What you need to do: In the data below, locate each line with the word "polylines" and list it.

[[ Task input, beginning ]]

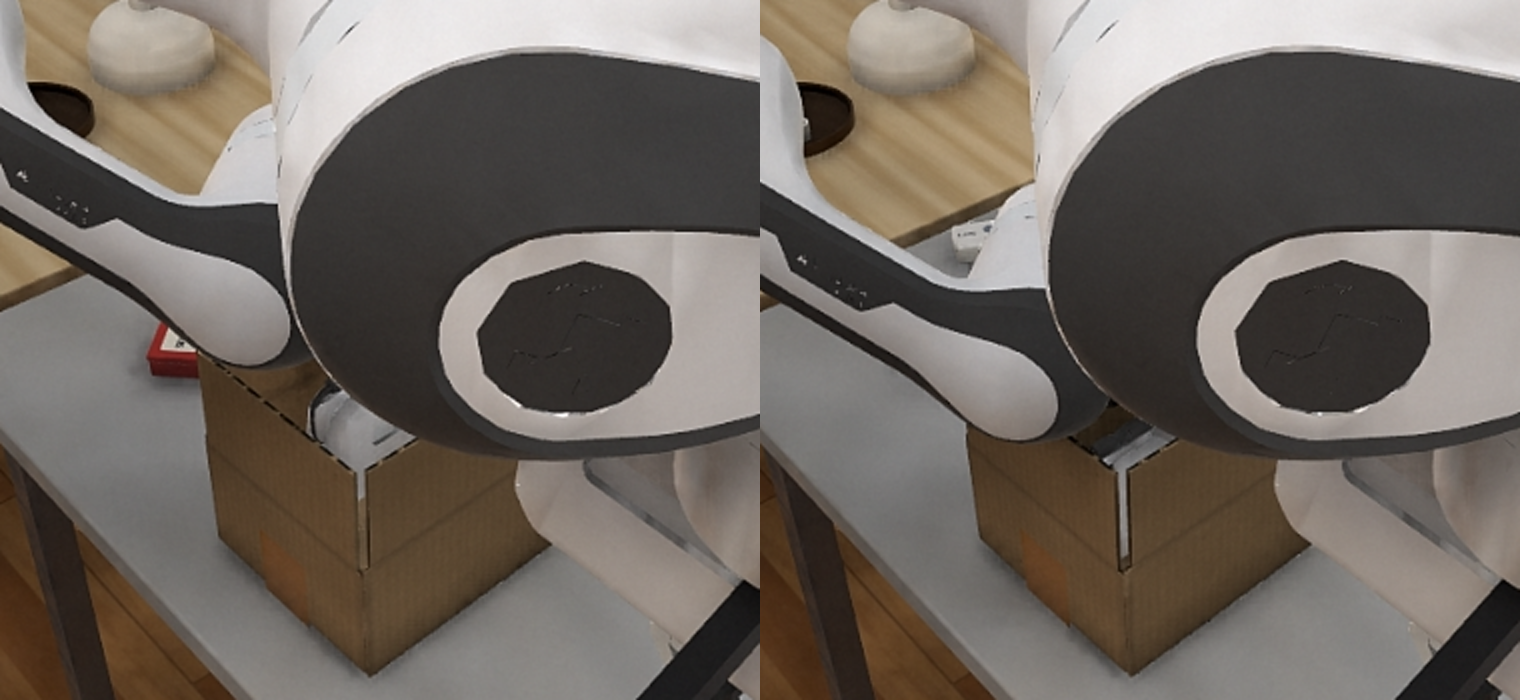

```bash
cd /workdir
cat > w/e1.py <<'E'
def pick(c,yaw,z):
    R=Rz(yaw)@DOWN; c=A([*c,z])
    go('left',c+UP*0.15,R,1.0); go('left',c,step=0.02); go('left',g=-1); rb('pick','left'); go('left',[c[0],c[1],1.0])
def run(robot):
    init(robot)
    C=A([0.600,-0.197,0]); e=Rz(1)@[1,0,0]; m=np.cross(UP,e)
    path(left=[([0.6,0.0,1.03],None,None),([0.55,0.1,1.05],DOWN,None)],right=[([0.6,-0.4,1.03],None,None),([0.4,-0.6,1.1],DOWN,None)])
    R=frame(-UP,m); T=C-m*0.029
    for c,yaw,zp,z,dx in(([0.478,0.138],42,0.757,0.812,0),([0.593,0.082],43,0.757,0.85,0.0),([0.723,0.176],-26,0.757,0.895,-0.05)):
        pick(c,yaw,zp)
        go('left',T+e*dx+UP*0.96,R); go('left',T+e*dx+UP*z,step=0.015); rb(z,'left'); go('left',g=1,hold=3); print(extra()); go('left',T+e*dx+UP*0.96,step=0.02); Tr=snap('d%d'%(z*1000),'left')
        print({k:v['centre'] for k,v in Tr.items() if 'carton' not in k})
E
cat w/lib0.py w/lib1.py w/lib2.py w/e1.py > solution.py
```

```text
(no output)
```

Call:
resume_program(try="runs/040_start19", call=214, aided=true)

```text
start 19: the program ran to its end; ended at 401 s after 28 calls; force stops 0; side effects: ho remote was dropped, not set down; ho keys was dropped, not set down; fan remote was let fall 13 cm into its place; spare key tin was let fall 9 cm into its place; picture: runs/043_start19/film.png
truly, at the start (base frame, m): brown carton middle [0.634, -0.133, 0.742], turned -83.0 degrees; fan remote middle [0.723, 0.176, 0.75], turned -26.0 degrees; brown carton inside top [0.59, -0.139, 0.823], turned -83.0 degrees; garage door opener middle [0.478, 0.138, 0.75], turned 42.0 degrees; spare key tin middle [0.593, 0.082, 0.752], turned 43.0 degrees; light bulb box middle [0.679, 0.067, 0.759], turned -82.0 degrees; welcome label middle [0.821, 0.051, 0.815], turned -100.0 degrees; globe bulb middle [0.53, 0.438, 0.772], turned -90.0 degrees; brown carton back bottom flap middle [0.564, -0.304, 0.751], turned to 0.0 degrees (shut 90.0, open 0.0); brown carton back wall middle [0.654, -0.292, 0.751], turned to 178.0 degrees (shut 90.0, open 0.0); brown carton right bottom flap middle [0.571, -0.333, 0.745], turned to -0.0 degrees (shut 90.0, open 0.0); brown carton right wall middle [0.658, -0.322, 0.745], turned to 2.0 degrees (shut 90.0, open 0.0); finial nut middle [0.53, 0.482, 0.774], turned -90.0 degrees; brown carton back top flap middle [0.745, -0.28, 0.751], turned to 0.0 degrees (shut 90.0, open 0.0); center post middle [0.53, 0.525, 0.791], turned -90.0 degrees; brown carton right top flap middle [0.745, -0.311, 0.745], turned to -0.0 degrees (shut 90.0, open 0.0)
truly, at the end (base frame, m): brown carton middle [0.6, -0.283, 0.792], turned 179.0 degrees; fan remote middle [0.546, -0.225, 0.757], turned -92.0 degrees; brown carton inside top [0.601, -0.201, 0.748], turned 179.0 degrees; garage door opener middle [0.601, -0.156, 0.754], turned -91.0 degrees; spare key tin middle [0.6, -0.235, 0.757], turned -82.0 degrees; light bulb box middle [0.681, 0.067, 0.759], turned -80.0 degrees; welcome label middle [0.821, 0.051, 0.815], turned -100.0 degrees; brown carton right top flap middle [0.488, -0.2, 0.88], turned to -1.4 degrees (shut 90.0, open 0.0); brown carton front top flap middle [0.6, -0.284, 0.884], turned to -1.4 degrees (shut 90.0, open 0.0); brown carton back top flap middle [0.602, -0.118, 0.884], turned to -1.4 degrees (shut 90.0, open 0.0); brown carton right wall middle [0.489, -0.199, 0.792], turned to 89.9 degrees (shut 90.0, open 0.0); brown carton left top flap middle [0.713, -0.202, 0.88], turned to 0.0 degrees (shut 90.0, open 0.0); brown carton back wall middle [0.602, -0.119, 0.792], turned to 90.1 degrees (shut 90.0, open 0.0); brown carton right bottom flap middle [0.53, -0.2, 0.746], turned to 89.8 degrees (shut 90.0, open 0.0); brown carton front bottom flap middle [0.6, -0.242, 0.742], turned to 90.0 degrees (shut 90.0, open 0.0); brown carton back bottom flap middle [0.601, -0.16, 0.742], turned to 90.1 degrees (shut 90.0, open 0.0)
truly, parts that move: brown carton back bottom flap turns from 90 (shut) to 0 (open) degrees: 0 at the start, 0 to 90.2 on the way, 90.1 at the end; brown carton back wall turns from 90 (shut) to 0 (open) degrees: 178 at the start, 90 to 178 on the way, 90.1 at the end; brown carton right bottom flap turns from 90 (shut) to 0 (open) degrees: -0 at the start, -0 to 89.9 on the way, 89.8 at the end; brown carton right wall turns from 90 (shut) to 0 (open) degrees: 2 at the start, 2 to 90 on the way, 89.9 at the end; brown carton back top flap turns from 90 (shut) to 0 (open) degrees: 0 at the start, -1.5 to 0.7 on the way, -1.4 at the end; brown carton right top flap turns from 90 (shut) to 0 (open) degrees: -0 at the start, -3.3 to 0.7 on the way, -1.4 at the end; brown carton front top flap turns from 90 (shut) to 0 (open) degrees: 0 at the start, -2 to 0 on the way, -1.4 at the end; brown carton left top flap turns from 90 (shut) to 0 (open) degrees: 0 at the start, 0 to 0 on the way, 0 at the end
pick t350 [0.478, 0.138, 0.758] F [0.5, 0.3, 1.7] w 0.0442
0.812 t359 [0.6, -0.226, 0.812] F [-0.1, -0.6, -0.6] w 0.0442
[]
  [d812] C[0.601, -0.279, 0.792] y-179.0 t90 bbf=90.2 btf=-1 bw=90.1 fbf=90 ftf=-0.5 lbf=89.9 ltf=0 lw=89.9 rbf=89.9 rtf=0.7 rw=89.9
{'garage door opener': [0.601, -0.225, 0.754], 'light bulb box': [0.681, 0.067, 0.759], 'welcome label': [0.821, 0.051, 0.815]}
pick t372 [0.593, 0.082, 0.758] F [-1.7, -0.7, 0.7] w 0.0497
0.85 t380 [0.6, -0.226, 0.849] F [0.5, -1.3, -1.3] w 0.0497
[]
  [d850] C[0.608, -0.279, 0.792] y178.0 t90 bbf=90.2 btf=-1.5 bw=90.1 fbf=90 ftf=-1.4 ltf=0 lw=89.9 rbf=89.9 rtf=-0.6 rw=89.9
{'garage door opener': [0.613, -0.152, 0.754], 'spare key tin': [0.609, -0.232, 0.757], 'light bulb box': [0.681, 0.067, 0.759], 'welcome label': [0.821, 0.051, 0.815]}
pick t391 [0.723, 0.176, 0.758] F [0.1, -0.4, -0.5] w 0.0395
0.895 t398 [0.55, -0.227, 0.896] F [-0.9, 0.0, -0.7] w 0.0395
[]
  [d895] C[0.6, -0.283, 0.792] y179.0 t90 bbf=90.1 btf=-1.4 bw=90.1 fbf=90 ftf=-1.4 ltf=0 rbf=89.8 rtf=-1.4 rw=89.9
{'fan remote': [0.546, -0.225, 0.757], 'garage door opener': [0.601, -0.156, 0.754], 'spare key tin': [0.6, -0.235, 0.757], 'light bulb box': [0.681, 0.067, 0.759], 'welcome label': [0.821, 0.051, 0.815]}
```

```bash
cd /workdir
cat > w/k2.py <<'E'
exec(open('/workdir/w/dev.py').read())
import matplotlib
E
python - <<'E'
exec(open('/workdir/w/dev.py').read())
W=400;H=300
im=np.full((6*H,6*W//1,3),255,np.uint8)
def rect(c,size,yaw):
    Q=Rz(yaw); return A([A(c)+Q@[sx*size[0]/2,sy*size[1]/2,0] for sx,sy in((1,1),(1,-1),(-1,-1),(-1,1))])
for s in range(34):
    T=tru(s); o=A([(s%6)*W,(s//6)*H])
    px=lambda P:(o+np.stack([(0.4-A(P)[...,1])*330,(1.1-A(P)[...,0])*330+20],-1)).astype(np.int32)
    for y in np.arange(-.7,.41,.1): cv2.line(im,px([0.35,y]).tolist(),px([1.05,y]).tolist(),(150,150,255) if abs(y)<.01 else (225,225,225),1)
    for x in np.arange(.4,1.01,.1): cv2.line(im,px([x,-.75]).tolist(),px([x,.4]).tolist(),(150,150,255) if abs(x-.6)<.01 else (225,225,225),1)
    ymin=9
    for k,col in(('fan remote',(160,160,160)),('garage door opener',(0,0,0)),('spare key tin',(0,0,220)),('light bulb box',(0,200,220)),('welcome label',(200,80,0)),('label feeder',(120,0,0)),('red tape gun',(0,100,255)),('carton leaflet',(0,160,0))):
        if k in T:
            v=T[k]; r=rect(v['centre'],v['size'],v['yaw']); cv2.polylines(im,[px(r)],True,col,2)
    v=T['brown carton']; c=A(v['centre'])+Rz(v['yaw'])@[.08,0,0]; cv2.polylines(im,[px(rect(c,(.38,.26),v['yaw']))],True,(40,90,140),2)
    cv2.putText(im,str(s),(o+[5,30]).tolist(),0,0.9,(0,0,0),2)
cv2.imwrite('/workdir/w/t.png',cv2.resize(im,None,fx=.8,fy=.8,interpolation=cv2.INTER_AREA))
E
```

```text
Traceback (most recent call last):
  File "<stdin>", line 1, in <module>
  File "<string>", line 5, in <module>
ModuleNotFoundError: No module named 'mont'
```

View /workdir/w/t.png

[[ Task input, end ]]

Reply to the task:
            v=T[k]; r=rect(v['centre'],v['size'],v['yaw']); cv2.polylines(im,[px(r)],True,col,2)
    v=T['brown carton']; c=A(v['centre'])+Rz(v['yaw'])@[.08,0,0]; cv2.polylines(im,[px(rect(c,(.38,.26),v['yaw']))],True,(40,90,140),2)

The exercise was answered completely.